The 37-year-old actor of Star Trek fame told OUT Magazine this week he was alarmed by the rising number of HIV infections in adolescents.

He said: “I think there’s a tremendous sense of complacency in the LGBT community.

“AIDS has lost the edge of horror it possessed when it swept through the world in the ’80s.

“Today’s generation sees it more as something to live with and something to be much less fearful of. And that comes with a sense of, dare I say, laziness.”

He also urged caution towards prophylactic drugs like PrEP, saying: “We need to be really vigilant and open about the fact that these drugs are not to be taken to increase our ability to have recreational sex.

“There’s an incredible underlying irresponsibility to that way of thinking…and we don’t yet know enough about this vein of medication to see where it’ll take us down the line.”

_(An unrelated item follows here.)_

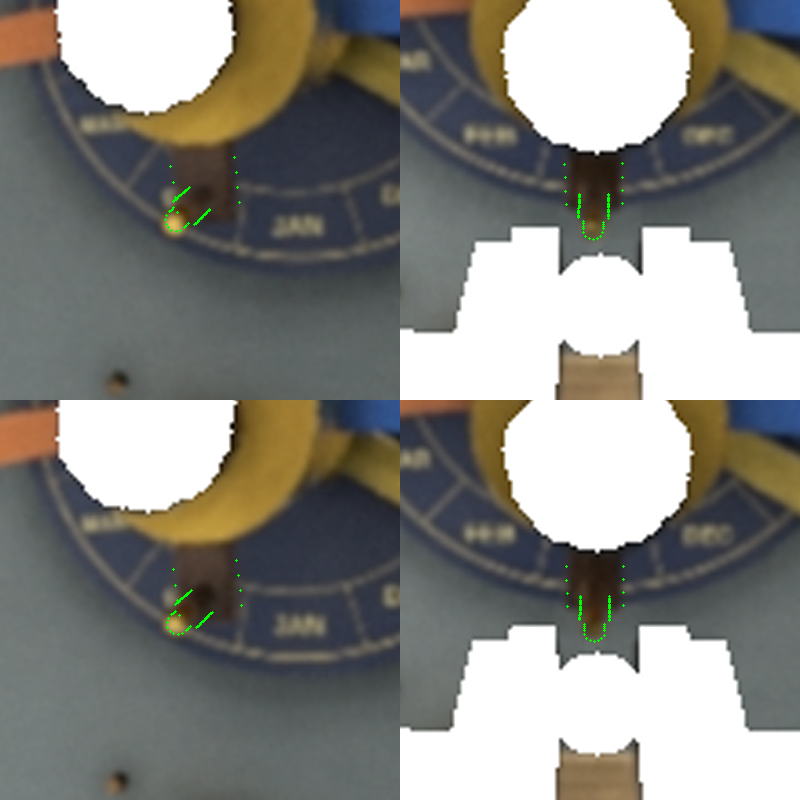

Quinto revealed in an interview in May that he has “only worked more” since he came out as gay, and said he is glad to have opened up about being gay, because he thinks it had positively affected his career.

He came out as gay in October 2011 to “an overwhelming wave of support,” in an interview with New York magazine and wrote a blog post explaining his decision.

Before making his decision to come out, Quinto had been actively working with the Trevor Project, the It Gets Better initiative, and other pro-equality charities, but he said he felt that coming out had enhanced his work with these groups.

After coming out he wrote on his blog that the suicide of gay 14-year-old Jamey Rodemeyer had spurred him to be open, and on coming out, he said: “I had been thinking about it all the time for a while, just sort of peripherally.